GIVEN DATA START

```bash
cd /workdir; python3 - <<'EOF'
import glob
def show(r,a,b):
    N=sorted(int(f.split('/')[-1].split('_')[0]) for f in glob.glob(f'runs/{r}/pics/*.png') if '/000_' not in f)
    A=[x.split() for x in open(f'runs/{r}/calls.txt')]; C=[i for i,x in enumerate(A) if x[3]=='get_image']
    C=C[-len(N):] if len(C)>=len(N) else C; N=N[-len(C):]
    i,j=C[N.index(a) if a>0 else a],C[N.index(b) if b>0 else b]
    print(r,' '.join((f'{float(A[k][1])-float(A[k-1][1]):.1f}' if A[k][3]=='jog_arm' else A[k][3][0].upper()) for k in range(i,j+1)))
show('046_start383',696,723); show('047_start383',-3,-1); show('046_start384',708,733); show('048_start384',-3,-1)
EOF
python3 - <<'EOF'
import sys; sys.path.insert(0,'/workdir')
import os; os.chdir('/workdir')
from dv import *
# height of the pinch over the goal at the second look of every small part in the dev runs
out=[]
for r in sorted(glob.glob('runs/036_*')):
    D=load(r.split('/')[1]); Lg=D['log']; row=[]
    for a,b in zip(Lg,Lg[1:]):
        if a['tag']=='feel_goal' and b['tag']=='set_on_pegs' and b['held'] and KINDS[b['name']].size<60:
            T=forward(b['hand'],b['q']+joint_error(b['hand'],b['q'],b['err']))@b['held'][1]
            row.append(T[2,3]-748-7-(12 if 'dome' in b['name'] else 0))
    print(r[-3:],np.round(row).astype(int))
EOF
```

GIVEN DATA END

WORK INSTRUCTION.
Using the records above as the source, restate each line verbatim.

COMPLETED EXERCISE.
```bash
cd /workdir; python3 - <<'EOF'
import glob
def show(r,a,b):
    N=sorted(int(f.split('/')[-1].split('_')[0]) for f in glob.glob(f'runs/{r}/pics/*.png') if '/000_' not in f)
    A=[x.split() for x in open(f'runs/{r}/calls.txt')]; C=[i for i,x in enumerate(A) if x[3]=='get_image']
    C=C[-len(N):] if len(C)>=len(N) else C; N=N[-len(C):]
    i,j=C[N.index(a) if a>0 else a],C[N.index(b) if b>0 else b]
    print(r,' '.join((f'{float(A[k][1])-float(A[k-1][1]):.1f}' if A[k][3]=='jog_arm' else A[k][3][0].upper()) for k in range(i,j+1)))
show('046_start383',696,723); show('047_start383',-3,-1); show('046_start384',708,733); show('048_start384',-3,-1)
EOF
python3 - <<'EOF'
import sys; sys.path.insert(0,'/workdir')
import os; os.chdir('/workdir')
from dv import *
# height of the pinch over the goal at the second look of every small part in the dev runs
out=[]
for r in sorted(glob.glob('runs/036_*')):
    D=load(r.split('/')[1]); Lg=D['log']; row=[]
    for a,b in zip(Lg,Lg[1:]):
        if a['tag']=='feel_goal' and b['tag']=='set_on_pegs' and b['held'] and KINDS[b['name']].size<60:
            T=forward(b['hand'],b['q']+joint_error(b['hand'],b['q'],b['err']))@b['held'][1]
            row.append(T[2,3]-748-7-(12 if 'dome' in b['name'] else 0))
    print(r[-3:],np.round(row).astype(int))
EOF
```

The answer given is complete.